While Gates emphasizes the X-Box is a gaming platform, he also commented only loosely on the fact that X-Box is, basically, a PC. Because it runs on a Windows 2000 kernel with DirectX, developers will be able to create a game as one piece of software for the bulk of their development. They will need to make only minor modifications to port the program to each platform, the X-Box and PC. However, you can't run existing PC games on the X-Box.

Game developers like Zac Southard, a programmer for Alpha Squadron, see a lot of potential with X-Box for PC gaming.

"There are so many games developed for Windows, it'd be great if it's easy to port a game [to X-Box,]" Southard says.

Graphics board developer 3dfx Interactive doesn't make the graphics hardware for the X-Box, but the company considers the X-Box a breakthrough for PC gaming. It's not simply a new console, representatives say.

"The more [X-Box] is identical to Windows, the better for the PC platform," says Peter Wicher, director of product marketing at 3dfx Interactive. "We could now have an abundance of new content."

NVidia codeveloped the graphics chip, and executives say they're excited by Microsoft's understanding of consumers.

"They're software guys, and they do more than anyone else to enable mass-market multimedia," says Michael Hara, Nvidia's vice president of corporate marketing.

Hurry Up and Wait

Still, after the flash of the demonstrations wore off, some expressed doubt that Microsoft can really deliver a quality hardware device with a stable platform. And others note that graphics for a low-resolution television are very different from that of the PC.

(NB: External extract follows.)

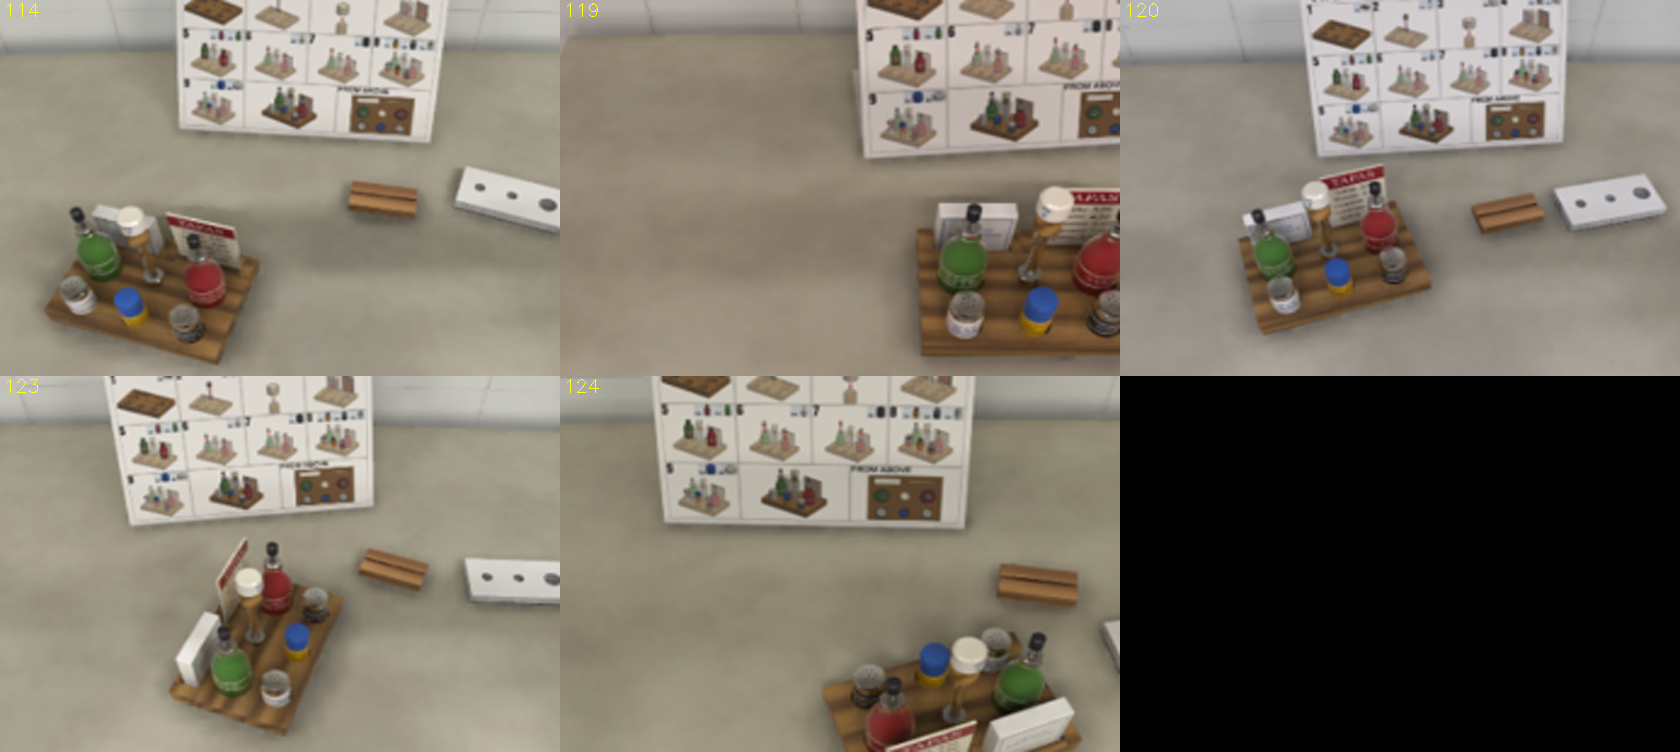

"Microsoft brings a lot of money and muscle to gaming," Wicher says. "We'll see how well it does this time with hardware."

Microsoft says developer information will be posted on an X-Box Web site soon. In April the company will release a beta version of DirectX 8, which game developers will use to prepare software for the new platform. But the company didn't say how soon anyone outside of Microsoft could take the controls of an X-Box, even in a prototype version.